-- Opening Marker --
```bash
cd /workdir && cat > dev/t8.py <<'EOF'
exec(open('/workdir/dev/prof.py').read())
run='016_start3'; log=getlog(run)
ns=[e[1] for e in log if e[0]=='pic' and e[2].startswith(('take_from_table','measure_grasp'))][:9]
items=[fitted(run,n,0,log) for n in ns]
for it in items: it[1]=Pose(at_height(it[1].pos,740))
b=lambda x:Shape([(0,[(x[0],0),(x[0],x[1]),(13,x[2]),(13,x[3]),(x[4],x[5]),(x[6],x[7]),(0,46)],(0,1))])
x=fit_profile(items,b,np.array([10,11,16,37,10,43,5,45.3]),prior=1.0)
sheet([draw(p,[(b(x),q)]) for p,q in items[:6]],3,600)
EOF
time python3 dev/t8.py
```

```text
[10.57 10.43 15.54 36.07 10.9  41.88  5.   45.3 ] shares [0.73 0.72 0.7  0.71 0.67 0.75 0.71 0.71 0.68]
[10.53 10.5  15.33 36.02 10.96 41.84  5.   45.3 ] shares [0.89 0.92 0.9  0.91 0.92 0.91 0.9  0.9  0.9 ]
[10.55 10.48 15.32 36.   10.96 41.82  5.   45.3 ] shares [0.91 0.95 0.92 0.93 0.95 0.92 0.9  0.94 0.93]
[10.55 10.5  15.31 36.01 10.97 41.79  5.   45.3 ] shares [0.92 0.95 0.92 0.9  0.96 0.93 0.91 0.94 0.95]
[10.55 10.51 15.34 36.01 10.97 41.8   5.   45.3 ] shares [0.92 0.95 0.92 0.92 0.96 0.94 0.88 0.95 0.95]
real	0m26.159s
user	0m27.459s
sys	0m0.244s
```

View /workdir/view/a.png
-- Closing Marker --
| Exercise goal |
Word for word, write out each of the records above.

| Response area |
```bash
cd /workdir && cat > dev/t8.py <<'EOF'
exec(open('/workdir/dev/prof.py').read())
run='016_start3'; log=getlog(run)
ns=[e[1] for e in log if e[0]=='pic' and e[2].startswith(('take_from_table','measure_grasp'))][:9]
items=[fitted(run,n,0,log) for n in ns]
for it in items: it[1]=Pose(at_height(it[1].pos,740))
b=lambda x:Shape([(0,[(x[0],0),(x[0],x[1]),(13,x[2]),(13,x[3]),(x[4],x[5]),(x[6],x[7]),(0,46)],(0,1))])
x=fit_profile(items,b,np.array([10,11,16,37,10,43,5,45.3]),prior=1.0)
sheet([draw(p,[(b(x),q)]) for p,q in items[:6]],3,600)
EOF
time python3 dev/t8.py
```

```text
[10.57 10.43 15.54 36.07 10.9  41.88  5.   45.3 ] shares [0.73 0.72 0.7  0.71 0.67 0.75 0.71 0.71 0.68]
[10.53 10.5  15.33 36.02 10.96 41.84  5.   45.3 ] shares [0.89 0.92 0.9  0.91 0.92 0.91 0.9  0.9  0.9 ]
[10.55 10.48 15.32 36.   10.96 41.82  5.   45.3 ] shares [0.91 0.95 0.92 0.93 0.95 0.92 0.9  0.94 0.93]
[10.55 10.5  15.31 36.01 10.97 41.79  5.   45.3 ] shares [0.92 0.95 0.92 0.9  0.96 0.93 0.91 0.94 0.95]
[10.55 10.51 15.34 36.01 10.97 41.8   5.   45.3 ] shares [0.92 0.95 0.92 0.92 0.96 0.94 0.88 0.95 0.95]
real	0m26.159s
user	0m27.459s
sys	0m0.244s
```

View /workdir/view/a.png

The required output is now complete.